Radiocarbon dates for this archaeological manifestation primarily fall
within the interval of 10,900 to 10,200 BP. Folsom sites frequently
consist of small, highly distinctive, fluted spearpoints found among the
bones of bison (fig.3,4). Other characteristic stone tools are large
and very thin knives and well-made hide scrapers. This was a specialized,
nomadic bison hunting adaptation. [Folsom site references: Amick 1999; Boldurian
and Cotter 1999; Wilmsen and Roberts 1978; Frison and Bradley 1980.]
[Fig.3 (left): Folsom point (left) found with bones of giant bison at Folsom, New Mexico (American Museum of Natural History).]
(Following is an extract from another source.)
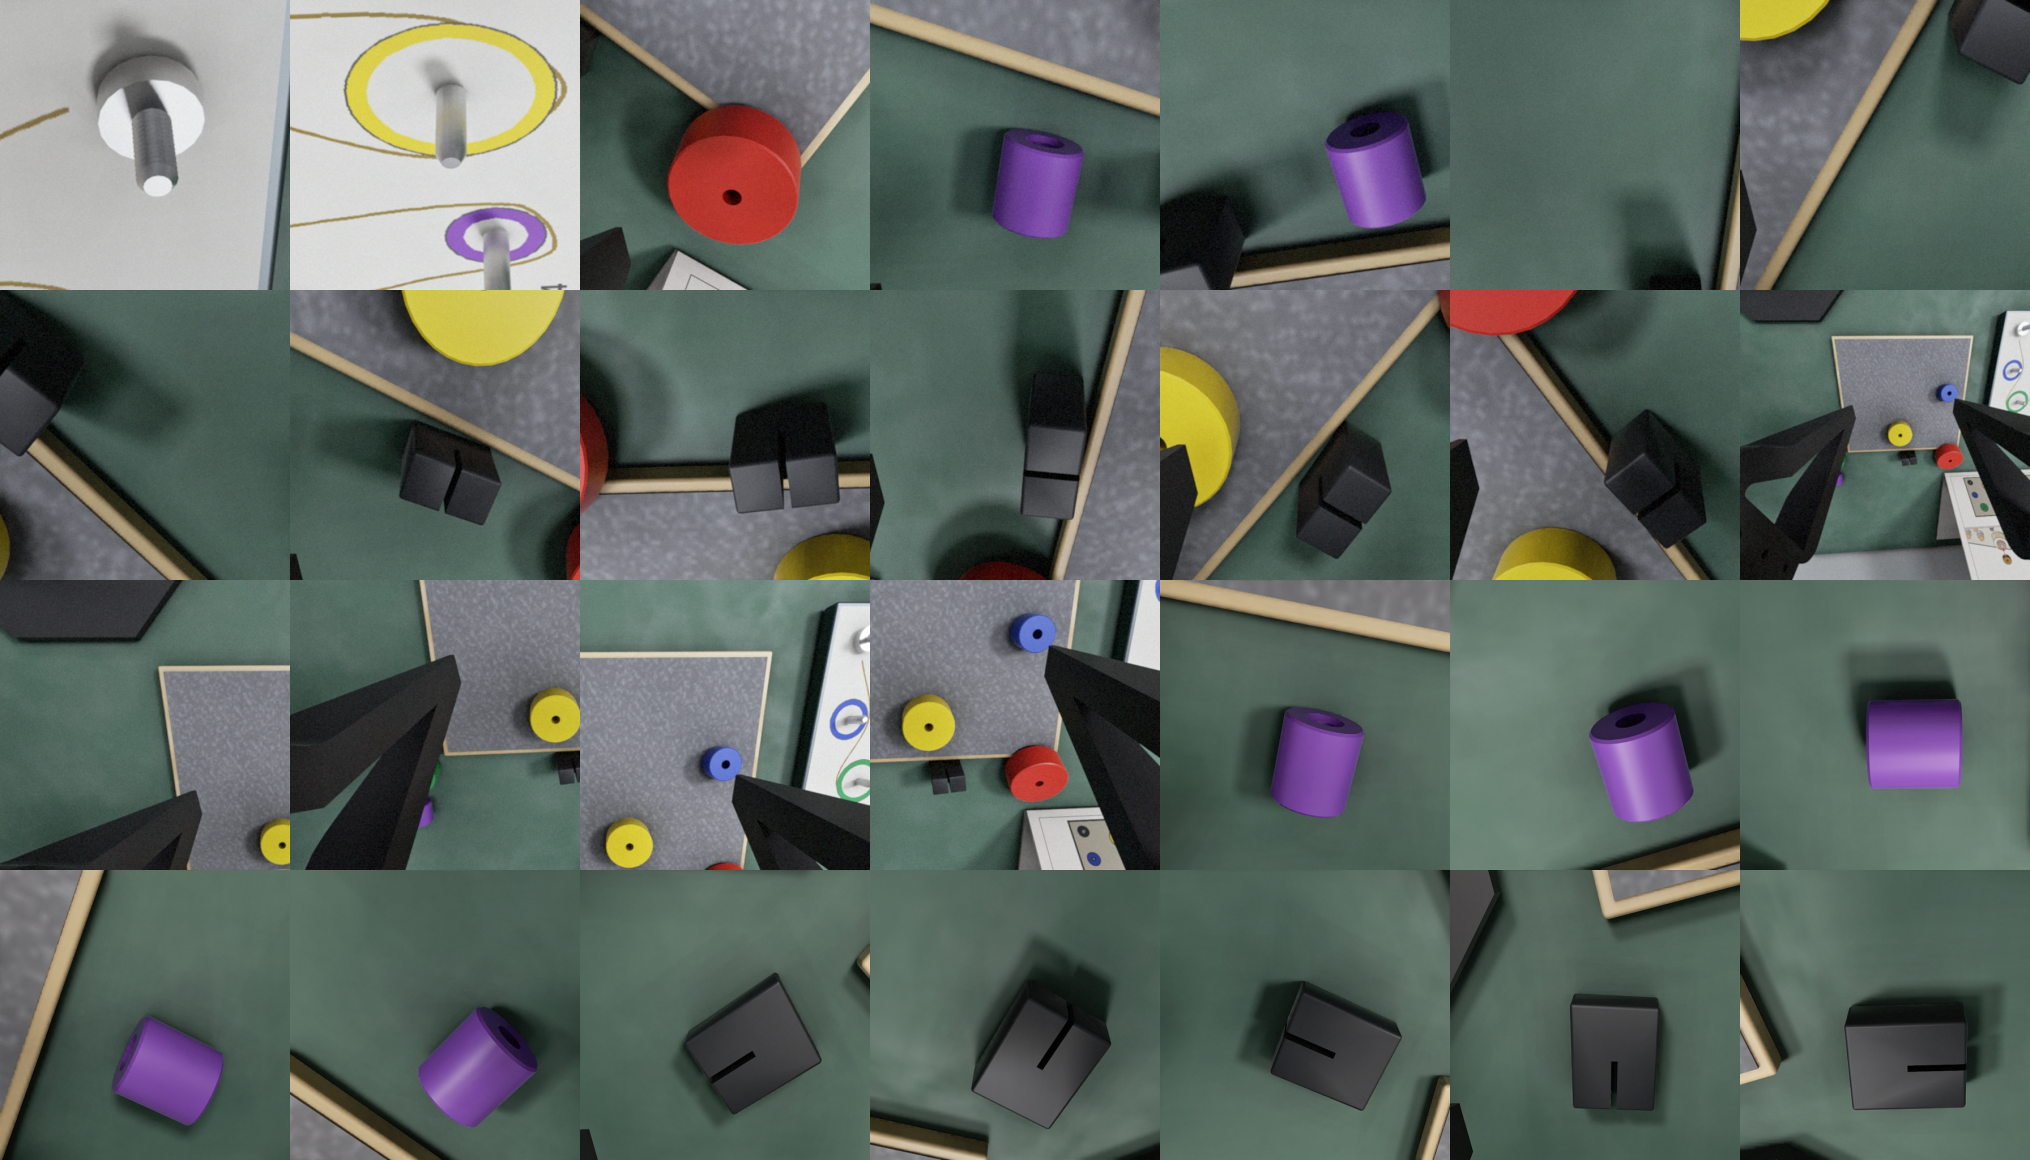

[Fig.4 (right): Clovis (a) and Folsom (b) points from Blackwater Draw, New Mexico (after Boldurian and Cotter, 1999).]
Late Paleoindian: Following Folsom along the southern periphery of the Great Plains where the Gault site is located is a succession of regional archaeological cultures, each identified by a diagnostic style of projectile point. Dates for most of these style intervals are not well established, but as a group they fall within the interval of ca. 10,000 to 9,000 RCYA. Such names as Wilson, Golondrina/Barber, Angostura, and St. Marys Hall have been attached to the projectile points, but at present, not much is known about the lifeways of the people who left these materials behind [Collins 1995, 1998].
[Fig.5: Scottsbluff (a,b) and Golondrina (c,d) spearpoints from the Late Paleoindian period at the Gault site (photo: Gault Archeological Project).]